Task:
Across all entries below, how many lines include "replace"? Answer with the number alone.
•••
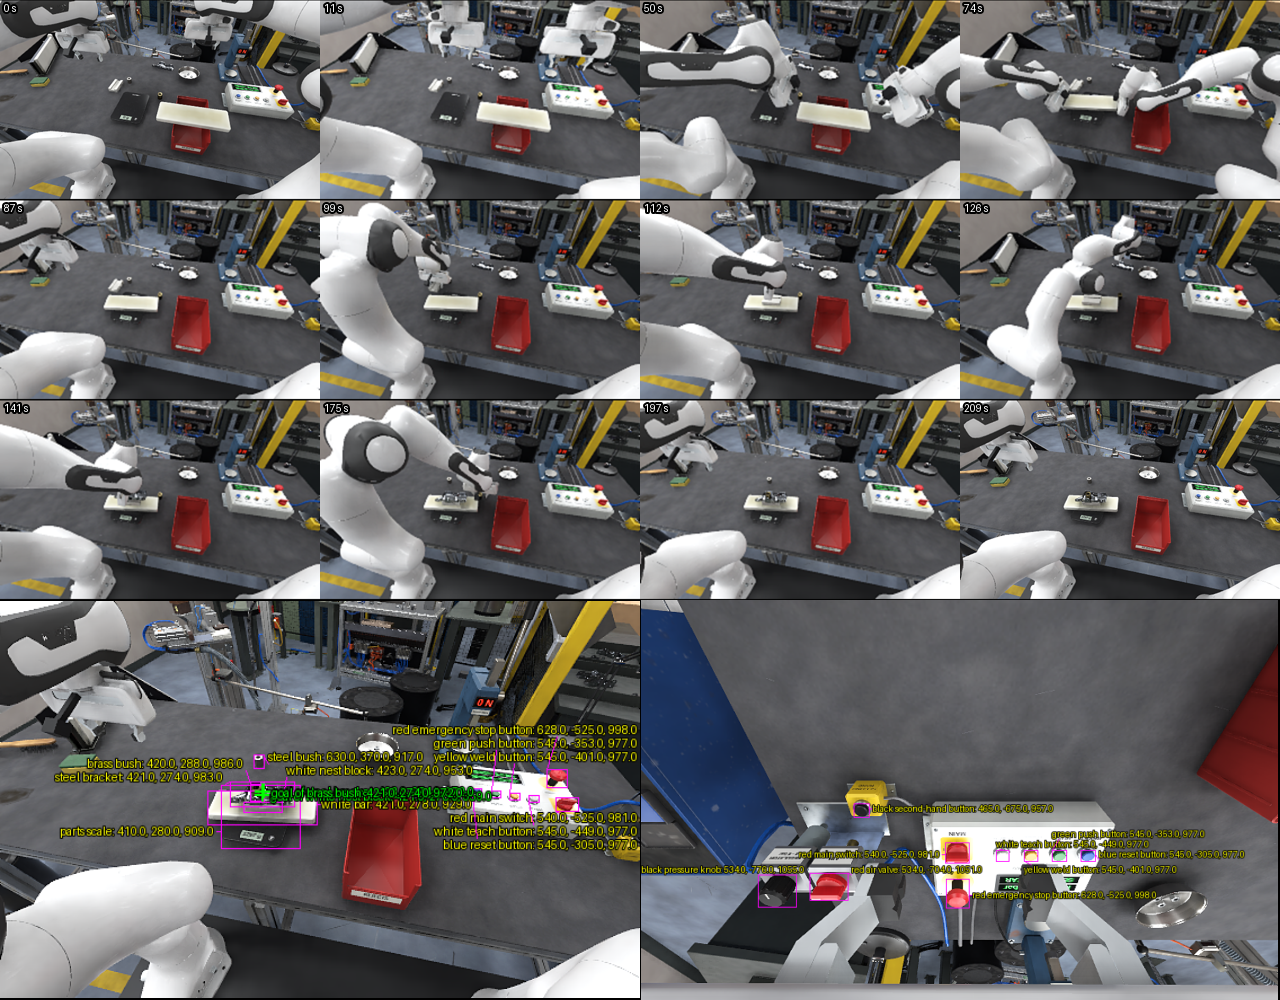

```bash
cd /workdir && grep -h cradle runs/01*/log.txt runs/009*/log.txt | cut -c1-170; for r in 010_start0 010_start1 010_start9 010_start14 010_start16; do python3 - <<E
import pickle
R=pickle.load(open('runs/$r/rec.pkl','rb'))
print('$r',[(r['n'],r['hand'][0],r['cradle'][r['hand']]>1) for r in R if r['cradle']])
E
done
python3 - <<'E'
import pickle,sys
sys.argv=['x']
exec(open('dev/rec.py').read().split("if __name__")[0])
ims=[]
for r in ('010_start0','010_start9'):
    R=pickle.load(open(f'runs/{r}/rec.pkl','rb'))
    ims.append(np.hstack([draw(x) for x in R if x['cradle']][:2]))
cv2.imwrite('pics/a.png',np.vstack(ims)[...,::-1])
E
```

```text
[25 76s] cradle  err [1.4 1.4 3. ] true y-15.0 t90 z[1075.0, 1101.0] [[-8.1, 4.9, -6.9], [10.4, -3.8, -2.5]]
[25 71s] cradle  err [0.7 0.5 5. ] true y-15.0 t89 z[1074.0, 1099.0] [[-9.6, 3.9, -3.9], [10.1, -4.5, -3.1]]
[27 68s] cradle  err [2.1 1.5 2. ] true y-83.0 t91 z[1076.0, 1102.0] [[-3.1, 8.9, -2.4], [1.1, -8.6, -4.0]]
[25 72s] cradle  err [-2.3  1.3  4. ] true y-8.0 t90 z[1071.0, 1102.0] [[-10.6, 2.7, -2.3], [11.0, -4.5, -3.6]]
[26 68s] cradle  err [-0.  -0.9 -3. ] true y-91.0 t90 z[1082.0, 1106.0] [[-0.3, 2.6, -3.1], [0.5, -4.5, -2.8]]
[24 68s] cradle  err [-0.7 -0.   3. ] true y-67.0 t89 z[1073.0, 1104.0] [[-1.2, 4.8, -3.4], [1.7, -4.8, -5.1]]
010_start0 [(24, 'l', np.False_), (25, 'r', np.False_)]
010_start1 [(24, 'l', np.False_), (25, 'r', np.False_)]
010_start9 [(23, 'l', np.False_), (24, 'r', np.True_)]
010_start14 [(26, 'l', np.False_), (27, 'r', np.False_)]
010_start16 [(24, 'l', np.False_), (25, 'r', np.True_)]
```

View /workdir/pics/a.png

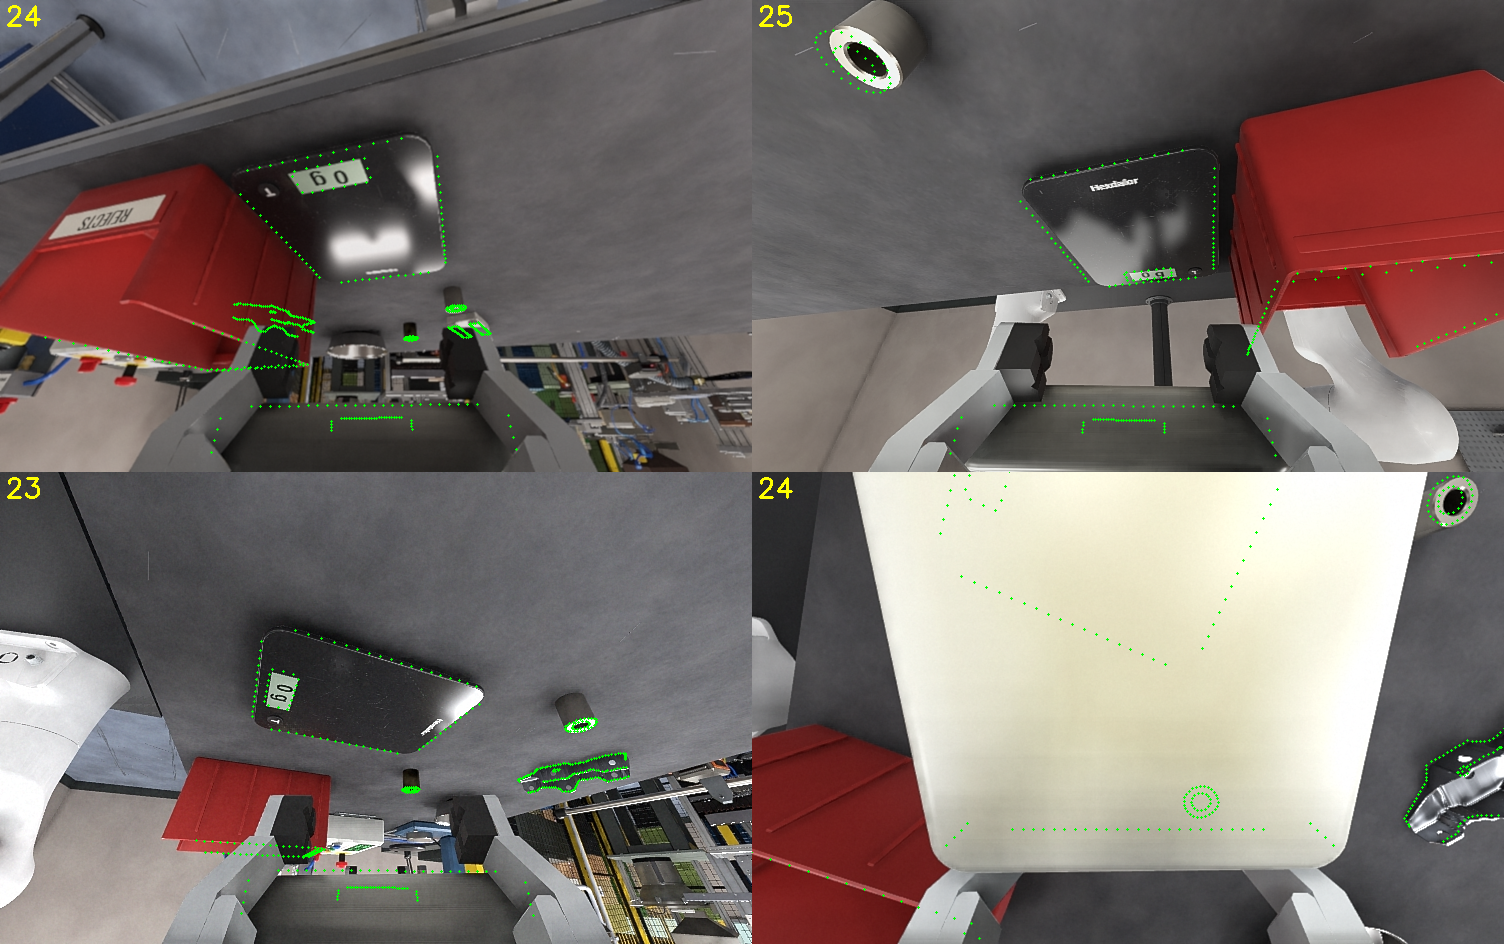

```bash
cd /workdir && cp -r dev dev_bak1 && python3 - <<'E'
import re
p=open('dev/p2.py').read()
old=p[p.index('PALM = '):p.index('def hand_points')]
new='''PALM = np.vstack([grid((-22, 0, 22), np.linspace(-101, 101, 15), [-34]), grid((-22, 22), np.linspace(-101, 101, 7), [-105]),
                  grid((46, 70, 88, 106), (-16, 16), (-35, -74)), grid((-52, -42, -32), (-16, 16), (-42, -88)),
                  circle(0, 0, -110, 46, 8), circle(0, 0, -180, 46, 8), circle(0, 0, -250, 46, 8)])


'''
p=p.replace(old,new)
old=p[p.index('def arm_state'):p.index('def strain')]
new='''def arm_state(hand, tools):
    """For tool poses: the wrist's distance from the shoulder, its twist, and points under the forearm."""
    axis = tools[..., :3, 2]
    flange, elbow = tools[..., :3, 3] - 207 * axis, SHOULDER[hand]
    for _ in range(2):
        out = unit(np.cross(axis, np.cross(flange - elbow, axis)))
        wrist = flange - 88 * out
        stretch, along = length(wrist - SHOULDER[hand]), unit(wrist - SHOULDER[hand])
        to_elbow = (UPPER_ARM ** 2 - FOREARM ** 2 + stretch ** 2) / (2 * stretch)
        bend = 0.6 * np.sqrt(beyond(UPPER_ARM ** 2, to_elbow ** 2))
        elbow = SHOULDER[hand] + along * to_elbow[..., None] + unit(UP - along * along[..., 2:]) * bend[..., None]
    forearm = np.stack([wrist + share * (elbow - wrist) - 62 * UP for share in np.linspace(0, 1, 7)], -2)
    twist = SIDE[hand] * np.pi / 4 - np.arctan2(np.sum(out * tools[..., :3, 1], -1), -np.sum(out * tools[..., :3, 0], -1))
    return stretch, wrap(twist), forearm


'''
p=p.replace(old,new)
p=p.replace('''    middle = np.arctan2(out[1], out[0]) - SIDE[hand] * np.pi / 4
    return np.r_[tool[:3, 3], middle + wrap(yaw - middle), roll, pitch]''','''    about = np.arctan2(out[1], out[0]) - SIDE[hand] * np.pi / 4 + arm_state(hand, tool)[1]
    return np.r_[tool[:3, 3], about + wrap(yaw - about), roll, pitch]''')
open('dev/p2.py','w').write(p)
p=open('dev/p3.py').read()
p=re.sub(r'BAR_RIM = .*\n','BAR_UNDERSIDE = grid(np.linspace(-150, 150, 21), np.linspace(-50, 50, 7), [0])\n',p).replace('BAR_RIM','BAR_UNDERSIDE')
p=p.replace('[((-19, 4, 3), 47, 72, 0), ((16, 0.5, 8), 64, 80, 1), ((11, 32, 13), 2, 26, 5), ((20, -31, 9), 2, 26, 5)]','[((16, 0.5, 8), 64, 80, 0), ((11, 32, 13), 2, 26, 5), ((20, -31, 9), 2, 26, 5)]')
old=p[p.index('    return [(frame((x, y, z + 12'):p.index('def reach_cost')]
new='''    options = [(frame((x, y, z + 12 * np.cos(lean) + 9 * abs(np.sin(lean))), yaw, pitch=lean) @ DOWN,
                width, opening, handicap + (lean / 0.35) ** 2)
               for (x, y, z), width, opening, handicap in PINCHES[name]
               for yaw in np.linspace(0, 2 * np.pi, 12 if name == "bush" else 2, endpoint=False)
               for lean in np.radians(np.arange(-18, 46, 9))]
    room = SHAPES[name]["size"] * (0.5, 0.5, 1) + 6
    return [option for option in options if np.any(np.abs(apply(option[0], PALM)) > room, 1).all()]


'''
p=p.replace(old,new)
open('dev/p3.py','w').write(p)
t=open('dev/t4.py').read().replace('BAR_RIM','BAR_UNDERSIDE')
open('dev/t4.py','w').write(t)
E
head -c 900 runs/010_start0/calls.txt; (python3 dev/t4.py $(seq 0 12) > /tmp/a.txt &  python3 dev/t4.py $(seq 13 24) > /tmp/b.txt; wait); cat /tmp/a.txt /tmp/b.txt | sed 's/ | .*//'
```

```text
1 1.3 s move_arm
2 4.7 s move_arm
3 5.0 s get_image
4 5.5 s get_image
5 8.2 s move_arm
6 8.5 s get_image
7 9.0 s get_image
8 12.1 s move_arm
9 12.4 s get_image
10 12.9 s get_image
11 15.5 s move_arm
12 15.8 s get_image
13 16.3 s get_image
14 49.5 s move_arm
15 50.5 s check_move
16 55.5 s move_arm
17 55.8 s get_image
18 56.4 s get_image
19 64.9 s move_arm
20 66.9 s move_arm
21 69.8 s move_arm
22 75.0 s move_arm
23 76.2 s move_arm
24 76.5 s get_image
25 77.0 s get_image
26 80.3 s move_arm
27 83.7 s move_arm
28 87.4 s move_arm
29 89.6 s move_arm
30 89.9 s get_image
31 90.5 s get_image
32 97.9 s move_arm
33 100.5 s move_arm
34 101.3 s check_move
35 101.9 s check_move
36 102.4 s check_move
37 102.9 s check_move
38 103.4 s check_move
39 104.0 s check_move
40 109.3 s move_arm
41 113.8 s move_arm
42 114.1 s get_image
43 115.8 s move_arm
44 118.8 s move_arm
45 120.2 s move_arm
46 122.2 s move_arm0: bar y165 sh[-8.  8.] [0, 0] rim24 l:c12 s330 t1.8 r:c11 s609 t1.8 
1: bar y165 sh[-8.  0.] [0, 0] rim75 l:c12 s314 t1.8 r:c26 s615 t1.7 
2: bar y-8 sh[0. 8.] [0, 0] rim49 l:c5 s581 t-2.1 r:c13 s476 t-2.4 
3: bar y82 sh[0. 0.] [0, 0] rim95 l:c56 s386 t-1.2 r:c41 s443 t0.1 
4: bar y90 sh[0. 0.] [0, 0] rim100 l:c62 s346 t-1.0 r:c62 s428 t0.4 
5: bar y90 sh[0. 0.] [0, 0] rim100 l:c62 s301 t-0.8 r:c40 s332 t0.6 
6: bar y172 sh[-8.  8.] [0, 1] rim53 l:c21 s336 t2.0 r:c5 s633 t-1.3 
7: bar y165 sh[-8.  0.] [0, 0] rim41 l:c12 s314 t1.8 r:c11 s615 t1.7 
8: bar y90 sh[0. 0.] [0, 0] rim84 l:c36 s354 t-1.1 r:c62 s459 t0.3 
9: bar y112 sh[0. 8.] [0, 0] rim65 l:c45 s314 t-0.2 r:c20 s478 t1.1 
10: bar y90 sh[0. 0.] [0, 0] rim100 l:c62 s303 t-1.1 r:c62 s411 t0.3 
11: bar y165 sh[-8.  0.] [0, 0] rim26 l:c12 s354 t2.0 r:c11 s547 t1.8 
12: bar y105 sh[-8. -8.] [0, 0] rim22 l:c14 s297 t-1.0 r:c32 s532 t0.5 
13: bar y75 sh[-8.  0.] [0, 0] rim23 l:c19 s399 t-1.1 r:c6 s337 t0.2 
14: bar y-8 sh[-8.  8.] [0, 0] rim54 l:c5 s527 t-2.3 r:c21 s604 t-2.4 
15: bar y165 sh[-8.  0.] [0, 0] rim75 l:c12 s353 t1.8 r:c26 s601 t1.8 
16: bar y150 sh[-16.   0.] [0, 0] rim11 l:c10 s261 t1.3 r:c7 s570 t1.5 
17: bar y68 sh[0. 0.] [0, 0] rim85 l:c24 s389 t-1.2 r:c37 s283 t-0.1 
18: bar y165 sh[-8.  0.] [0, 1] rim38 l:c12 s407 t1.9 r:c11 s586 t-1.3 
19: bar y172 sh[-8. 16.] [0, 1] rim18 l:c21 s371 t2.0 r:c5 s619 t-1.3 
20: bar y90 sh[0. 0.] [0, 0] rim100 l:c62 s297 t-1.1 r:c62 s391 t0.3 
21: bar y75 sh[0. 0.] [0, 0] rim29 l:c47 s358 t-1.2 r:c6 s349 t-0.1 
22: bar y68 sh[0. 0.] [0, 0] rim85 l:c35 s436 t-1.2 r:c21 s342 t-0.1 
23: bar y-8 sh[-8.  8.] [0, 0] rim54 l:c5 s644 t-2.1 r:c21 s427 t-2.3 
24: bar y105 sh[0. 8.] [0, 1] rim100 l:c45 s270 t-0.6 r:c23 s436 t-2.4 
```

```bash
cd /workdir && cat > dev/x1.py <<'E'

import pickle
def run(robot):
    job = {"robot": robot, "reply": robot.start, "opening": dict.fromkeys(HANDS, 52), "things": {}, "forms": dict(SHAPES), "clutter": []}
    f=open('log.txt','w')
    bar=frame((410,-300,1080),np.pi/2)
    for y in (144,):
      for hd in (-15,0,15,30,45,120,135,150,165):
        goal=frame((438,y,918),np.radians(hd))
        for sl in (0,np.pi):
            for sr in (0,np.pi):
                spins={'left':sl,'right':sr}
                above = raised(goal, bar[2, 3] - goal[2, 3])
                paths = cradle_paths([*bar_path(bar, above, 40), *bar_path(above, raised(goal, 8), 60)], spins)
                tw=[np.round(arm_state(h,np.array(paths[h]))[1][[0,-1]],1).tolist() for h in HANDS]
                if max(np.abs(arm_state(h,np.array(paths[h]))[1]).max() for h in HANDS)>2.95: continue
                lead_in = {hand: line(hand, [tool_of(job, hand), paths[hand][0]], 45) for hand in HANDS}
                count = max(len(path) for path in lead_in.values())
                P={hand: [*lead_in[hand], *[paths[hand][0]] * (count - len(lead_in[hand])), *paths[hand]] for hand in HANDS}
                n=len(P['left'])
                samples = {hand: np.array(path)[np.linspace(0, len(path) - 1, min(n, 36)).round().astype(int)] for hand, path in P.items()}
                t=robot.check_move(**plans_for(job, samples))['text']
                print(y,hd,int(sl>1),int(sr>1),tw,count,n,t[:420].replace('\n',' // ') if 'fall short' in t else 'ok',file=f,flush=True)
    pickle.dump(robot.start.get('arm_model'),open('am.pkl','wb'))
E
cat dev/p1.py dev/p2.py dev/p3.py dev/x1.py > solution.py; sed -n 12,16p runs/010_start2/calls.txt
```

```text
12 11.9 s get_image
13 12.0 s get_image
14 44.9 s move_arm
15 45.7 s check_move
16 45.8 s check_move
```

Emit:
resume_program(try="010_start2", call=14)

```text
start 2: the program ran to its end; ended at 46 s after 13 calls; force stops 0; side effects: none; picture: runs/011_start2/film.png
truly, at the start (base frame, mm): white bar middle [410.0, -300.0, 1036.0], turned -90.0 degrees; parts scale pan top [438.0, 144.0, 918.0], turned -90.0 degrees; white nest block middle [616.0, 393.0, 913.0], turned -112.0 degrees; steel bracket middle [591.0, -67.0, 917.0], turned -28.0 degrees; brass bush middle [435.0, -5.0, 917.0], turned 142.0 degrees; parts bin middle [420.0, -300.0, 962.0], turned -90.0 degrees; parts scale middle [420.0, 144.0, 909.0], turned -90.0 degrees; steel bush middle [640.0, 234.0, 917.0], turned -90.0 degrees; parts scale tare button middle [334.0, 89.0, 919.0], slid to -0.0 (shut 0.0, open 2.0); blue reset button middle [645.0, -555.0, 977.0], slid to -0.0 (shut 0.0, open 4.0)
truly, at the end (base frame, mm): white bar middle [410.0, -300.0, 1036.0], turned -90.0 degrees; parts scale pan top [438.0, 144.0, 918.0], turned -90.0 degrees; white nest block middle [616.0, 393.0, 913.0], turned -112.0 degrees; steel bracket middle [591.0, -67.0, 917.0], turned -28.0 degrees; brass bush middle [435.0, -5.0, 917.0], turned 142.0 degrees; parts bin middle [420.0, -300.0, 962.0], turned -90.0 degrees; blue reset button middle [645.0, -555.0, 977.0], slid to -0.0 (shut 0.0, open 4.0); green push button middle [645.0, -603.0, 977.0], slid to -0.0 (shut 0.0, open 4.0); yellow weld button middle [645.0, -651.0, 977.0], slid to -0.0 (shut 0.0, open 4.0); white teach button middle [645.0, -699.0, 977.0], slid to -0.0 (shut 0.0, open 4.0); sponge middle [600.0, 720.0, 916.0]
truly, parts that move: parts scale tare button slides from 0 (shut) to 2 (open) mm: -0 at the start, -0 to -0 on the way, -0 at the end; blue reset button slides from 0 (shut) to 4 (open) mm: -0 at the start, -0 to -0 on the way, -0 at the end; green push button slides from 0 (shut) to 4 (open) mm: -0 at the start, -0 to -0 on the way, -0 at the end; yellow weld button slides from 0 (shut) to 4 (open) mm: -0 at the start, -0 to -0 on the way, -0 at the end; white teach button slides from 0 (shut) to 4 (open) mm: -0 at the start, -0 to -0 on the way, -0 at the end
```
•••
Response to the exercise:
8